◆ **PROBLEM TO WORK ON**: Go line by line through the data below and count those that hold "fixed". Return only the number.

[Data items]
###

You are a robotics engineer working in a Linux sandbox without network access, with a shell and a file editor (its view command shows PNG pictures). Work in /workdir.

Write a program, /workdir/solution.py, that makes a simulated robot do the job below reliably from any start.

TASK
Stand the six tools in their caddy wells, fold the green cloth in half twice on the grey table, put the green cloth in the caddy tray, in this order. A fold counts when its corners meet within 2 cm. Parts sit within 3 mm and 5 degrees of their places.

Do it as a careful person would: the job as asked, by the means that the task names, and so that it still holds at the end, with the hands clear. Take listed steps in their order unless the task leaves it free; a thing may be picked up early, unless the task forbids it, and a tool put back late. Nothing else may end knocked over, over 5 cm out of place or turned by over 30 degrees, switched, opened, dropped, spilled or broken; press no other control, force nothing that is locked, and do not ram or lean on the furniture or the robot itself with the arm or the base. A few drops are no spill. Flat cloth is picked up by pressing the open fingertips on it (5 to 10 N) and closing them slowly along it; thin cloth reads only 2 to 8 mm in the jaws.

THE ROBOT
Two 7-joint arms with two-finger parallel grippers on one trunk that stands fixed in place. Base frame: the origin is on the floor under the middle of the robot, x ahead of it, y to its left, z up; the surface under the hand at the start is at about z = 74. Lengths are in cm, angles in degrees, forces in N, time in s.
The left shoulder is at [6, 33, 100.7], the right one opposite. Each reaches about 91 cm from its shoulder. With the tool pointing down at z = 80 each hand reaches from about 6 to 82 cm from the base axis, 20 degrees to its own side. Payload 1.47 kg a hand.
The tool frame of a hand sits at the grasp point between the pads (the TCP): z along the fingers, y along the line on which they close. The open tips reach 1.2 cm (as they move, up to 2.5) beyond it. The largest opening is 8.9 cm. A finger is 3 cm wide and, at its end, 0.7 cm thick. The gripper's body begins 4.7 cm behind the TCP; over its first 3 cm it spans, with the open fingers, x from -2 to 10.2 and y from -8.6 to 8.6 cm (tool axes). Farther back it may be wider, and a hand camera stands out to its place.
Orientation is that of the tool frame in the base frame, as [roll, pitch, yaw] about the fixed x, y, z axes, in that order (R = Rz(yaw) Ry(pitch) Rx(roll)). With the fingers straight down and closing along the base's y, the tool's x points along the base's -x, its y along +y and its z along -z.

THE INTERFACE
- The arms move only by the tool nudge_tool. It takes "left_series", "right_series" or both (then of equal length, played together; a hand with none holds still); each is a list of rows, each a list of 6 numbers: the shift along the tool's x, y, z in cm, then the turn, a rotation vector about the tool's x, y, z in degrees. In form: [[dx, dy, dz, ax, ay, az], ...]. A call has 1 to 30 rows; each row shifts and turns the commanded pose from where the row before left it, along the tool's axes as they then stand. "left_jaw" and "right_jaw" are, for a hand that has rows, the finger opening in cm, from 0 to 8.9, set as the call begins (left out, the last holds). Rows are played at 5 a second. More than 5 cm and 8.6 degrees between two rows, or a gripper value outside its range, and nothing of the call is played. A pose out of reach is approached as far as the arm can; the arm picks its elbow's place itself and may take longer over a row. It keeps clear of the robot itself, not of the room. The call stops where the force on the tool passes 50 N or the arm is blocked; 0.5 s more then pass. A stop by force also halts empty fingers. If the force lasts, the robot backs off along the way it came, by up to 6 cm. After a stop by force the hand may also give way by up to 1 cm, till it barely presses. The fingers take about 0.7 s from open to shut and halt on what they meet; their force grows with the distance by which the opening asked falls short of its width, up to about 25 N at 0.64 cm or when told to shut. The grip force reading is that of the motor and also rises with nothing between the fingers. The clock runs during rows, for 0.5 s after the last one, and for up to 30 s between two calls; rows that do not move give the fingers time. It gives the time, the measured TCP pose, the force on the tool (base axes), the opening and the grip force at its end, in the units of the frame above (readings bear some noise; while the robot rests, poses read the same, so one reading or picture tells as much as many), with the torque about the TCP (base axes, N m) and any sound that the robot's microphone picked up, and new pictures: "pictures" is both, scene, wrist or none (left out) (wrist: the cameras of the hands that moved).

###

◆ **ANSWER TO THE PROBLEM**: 2